In Dr. Darling’s Care

© 2004


Dear Reader,

I live inland from Australia’s Great Ocean Road, one of the wildest, most scenic roads in the world. Last summer, we rounded a blind bend-wild ocean on one side, vertical cliff face on the other-and nearly collided with one crazy jogger. And his dog. What were they doing jogging in such a remote place, we wondered? (After we recovered from our fright.) As a romance writer I immediately gave them a story.

Written in holiday mode, In Dr. Darling’s Care turned out to be pure enjoyment. Two gorgeous doctors, two spare fiancés, far too many bridesmaids, puppies, kids and drama…everything you need, in fact, to create a fine romance.

I do hope you enjoy reading it as much as I loved writing it.

Marion Lennox

CHAPTER ONE

Memo:

Tell Emily: Doctors are not trained to tie pew ribbons.

Tell Emily: Doctors should not even need to admire pew ribbons.

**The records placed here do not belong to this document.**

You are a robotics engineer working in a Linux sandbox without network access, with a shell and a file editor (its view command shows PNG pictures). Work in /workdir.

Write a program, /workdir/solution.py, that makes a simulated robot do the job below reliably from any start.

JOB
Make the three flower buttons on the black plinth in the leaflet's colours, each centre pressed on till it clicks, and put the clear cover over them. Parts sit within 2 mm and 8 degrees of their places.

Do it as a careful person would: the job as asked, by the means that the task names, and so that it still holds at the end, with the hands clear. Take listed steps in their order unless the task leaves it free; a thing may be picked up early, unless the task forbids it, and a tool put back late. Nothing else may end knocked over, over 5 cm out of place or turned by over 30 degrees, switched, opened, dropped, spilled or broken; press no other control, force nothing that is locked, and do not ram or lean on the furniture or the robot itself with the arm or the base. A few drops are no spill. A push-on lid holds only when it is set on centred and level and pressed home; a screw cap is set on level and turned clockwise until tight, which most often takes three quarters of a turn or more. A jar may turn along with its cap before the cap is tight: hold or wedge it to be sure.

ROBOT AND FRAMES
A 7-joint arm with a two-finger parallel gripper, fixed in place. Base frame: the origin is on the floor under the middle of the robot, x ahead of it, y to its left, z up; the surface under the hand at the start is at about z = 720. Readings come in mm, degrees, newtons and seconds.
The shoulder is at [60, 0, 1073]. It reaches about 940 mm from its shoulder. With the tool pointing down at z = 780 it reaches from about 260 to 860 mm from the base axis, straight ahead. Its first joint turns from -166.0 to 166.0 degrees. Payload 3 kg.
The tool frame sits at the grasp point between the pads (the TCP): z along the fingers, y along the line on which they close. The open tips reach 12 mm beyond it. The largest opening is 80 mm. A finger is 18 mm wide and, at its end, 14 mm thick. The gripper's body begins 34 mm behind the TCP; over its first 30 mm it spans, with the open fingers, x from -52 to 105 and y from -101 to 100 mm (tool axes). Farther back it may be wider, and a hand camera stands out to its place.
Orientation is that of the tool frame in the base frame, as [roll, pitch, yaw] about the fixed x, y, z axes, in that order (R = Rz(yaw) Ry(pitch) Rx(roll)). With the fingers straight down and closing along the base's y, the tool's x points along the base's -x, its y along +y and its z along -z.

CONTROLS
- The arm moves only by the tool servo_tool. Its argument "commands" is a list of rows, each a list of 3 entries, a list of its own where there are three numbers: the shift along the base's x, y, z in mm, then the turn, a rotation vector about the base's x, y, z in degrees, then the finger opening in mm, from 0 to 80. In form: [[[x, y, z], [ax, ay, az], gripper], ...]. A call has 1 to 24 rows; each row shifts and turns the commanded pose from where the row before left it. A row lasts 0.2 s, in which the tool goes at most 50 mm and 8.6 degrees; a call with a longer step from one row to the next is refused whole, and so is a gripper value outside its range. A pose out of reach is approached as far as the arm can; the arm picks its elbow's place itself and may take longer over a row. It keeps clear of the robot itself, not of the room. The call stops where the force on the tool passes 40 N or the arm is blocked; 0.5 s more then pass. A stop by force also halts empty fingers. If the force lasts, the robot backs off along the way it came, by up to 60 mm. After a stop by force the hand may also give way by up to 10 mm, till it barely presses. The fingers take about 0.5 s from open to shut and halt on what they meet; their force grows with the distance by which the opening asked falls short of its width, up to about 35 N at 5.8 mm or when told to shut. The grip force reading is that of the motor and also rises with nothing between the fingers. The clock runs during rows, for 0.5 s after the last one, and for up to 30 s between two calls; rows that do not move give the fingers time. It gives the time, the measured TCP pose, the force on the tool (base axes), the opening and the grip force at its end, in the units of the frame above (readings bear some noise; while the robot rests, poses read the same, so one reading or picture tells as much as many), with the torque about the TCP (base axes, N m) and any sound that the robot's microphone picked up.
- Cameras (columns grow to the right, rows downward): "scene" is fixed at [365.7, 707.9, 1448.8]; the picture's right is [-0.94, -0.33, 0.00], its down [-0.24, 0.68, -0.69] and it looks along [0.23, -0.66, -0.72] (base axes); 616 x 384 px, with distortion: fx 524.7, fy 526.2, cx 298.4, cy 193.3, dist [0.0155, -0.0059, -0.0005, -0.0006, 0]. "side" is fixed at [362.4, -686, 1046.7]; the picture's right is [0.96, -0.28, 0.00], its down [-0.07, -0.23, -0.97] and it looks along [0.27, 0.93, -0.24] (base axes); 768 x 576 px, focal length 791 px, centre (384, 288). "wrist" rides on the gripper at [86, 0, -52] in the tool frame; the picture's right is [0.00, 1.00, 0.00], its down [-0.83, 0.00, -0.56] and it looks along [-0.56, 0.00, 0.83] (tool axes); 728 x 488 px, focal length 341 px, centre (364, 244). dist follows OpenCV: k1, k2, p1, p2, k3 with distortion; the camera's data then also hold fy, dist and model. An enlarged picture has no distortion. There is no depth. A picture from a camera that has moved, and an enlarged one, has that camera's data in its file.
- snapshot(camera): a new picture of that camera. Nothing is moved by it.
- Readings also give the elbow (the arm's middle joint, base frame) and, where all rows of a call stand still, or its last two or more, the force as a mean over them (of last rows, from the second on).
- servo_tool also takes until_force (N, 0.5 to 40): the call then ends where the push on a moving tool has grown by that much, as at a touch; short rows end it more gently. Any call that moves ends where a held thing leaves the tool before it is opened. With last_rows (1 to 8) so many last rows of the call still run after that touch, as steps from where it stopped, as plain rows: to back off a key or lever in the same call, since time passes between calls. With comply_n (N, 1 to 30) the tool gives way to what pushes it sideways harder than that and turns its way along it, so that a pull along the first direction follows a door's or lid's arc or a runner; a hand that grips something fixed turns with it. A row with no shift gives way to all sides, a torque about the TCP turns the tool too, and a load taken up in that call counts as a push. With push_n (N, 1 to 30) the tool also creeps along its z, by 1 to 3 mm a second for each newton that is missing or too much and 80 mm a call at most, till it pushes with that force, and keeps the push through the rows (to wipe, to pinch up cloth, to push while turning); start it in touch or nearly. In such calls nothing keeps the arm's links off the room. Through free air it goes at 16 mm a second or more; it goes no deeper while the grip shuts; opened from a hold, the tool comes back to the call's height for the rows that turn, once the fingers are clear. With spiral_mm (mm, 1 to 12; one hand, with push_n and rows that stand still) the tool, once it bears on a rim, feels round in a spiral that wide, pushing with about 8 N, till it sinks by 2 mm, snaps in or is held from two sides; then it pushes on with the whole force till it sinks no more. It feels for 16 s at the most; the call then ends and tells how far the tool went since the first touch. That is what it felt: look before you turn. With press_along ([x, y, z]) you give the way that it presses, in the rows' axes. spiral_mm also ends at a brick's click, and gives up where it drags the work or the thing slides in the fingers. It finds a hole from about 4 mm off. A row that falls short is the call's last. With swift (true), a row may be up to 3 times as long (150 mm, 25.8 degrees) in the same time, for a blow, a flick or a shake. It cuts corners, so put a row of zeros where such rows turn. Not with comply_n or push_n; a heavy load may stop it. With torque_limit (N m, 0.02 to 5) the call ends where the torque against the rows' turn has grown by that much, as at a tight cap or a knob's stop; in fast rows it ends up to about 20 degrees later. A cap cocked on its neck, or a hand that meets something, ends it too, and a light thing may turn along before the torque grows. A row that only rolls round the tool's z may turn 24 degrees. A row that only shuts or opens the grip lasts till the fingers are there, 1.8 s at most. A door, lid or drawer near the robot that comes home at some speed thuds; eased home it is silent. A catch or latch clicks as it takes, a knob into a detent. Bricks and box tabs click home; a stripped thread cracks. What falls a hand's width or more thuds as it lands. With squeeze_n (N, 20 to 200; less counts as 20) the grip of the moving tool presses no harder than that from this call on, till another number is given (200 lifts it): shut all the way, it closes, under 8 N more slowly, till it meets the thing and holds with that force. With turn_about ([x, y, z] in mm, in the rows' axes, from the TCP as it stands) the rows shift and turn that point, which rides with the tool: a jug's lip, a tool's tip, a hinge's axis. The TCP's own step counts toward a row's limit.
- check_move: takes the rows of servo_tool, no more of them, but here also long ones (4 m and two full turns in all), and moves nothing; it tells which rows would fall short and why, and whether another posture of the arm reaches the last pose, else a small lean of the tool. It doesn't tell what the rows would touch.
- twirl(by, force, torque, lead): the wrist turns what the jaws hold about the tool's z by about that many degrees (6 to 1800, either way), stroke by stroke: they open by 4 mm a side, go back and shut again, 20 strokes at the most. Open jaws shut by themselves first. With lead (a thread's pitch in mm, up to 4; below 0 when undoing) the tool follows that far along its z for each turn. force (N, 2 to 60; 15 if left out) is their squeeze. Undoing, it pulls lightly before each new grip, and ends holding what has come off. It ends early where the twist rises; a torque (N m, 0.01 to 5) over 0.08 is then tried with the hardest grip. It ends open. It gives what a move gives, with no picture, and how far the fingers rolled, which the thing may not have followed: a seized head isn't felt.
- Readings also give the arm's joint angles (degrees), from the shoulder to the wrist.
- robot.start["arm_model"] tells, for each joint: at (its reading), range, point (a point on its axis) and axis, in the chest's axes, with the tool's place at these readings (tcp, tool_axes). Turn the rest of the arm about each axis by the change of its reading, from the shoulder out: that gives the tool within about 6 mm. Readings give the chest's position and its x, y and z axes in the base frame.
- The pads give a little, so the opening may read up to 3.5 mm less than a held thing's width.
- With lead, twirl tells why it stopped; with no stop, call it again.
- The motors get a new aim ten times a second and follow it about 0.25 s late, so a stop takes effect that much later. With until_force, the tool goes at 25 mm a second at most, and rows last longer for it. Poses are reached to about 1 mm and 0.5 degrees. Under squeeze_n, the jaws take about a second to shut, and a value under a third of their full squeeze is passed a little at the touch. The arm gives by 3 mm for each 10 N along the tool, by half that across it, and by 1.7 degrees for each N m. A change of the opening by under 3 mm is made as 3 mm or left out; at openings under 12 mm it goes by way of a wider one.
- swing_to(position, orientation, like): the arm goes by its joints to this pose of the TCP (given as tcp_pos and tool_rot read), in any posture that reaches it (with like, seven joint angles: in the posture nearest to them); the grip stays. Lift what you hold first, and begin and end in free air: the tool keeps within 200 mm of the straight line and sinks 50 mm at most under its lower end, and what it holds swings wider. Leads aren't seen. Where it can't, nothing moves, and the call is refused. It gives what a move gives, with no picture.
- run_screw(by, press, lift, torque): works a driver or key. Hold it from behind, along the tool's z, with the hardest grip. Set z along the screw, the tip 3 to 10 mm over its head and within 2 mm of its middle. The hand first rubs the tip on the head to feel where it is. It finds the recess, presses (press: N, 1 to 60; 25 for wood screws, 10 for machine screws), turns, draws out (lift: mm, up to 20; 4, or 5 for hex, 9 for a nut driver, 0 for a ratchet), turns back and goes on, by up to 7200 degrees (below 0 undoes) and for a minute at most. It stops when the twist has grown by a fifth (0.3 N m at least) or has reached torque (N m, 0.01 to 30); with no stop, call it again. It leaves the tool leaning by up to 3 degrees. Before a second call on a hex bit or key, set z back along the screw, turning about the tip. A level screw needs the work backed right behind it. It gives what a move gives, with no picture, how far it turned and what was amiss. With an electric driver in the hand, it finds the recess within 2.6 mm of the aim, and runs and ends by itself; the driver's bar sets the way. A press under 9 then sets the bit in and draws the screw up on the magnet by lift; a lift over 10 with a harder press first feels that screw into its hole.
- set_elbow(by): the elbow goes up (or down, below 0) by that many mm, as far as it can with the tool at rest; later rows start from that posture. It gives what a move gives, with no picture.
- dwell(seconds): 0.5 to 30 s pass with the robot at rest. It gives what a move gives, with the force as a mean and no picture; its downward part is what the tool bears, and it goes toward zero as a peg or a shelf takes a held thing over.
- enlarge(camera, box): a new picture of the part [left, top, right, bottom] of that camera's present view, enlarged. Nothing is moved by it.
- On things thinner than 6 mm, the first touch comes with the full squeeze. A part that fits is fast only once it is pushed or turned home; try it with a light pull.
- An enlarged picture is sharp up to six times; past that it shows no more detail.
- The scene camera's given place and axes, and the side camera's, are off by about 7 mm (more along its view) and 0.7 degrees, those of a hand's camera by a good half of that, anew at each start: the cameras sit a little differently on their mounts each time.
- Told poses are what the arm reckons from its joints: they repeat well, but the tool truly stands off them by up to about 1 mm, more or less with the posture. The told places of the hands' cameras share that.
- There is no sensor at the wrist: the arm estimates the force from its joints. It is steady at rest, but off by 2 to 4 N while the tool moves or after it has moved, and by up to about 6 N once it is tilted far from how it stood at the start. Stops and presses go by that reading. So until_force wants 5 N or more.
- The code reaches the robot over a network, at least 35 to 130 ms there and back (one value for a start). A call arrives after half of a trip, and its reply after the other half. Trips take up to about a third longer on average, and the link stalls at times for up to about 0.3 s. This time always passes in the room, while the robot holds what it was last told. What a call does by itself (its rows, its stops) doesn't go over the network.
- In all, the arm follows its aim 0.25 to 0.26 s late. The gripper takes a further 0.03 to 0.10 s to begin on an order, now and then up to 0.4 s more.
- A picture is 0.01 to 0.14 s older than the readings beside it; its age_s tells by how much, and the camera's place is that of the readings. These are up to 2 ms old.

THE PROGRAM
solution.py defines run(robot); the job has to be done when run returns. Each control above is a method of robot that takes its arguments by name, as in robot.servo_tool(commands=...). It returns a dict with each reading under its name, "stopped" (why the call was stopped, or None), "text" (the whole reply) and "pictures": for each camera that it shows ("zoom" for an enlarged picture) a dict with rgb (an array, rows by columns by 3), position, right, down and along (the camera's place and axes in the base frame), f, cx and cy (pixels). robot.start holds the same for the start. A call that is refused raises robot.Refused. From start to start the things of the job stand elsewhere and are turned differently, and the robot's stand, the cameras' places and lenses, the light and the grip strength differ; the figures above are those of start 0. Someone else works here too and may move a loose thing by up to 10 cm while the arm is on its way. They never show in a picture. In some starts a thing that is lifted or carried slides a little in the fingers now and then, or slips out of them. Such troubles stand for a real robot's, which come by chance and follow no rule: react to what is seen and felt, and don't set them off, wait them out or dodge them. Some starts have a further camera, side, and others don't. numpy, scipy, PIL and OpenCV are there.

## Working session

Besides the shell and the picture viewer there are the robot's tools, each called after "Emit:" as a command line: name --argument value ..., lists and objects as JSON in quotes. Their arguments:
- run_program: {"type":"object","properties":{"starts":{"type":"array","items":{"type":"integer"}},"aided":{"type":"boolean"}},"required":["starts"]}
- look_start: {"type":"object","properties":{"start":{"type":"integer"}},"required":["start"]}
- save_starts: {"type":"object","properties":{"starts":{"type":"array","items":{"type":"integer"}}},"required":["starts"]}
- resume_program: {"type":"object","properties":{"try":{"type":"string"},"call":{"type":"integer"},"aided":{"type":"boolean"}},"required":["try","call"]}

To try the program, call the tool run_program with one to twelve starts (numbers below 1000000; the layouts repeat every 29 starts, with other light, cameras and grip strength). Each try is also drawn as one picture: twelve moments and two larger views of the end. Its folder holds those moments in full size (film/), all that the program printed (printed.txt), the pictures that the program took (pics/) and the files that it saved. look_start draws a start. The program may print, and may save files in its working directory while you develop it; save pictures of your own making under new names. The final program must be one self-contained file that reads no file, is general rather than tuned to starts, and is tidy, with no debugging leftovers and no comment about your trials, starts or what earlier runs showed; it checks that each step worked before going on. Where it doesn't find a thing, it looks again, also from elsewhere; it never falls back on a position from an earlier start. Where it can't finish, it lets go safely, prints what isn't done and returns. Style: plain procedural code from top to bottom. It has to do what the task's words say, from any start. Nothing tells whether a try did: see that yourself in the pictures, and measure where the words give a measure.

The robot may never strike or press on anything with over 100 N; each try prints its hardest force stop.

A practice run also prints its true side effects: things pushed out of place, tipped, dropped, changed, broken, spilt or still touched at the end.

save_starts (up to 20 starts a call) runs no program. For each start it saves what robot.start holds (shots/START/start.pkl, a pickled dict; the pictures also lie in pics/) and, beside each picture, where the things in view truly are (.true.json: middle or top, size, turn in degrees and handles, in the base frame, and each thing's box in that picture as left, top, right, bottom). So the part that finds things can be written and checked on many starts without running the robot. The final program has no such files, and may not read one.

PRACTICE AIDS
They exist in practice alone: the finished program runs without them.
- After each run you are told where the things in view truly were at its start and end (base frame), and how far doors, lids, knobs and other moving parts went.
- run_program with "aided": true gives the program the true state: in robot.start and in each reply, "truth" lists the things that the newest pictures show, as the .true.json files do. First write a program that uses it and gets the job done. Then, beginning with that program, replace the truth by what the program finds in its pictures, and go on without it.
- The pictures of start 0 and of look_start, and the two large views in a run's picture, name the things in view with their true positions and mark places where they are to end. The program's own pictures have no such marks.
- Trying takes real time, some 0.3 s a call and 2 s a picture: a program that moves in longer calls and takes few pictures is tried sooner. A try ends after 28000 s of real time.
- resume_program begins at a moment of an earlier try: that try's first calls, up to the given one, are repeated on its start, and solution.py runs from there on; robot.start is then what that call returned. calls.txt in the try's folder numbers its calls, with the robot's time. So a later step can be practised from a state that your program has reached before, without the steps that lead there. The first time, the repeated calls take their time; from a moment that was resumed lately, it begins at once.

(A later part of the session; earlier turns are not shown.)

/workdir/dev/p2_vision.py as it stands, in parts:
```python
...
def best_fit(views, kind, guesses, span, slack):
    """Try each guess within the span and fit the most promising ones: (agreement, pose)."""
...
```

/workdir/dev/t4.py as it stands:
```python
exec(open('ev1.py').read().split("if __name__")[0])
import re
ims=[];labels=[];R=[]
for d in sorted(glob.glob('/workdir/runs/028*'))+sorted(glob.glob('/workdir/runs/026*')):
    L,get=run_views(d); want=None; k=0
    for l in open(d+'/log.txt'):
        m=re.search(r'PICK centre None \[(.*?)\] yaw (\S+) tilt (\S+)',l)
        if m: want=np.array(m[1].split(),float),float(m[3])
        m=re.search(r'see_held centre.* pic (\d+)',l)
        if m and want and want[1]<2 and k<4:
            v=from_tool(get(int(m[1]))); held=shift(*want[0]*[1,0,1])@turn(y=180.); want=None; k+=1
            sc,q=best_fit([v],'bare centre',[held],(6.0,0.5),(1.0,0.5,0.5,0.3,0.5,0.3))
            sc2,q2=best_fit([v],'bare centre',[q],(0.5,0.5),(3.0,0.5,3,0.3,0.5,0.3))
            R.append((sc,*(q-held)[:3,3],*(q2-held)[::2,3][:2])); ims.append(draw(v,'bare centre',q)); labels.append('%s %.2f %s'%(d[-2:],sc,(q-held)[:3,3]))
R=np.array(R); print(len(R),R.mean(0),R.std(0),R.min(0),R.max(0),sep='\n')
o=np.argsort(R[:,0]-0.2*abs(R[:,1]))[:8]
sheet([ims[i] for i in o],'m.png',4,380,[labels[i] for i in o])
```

It’s not written in the wedding contract. Is it?

Remember to admire the bridesmaids. Don’t tell anyone I detest pink chiffon.

Do not slug Mrs Smythe when she asks me yet again when we can expect the patter of tiny feet.

Run. Run until I forget how many people are intending to watch me get married tomorrow…

SHE’D hit him.

Dear God, she’d hit him. Dr Lizzie Darling pushed Phoebe aside and shoved open the car door, her heart sprawled somewhere around her boots.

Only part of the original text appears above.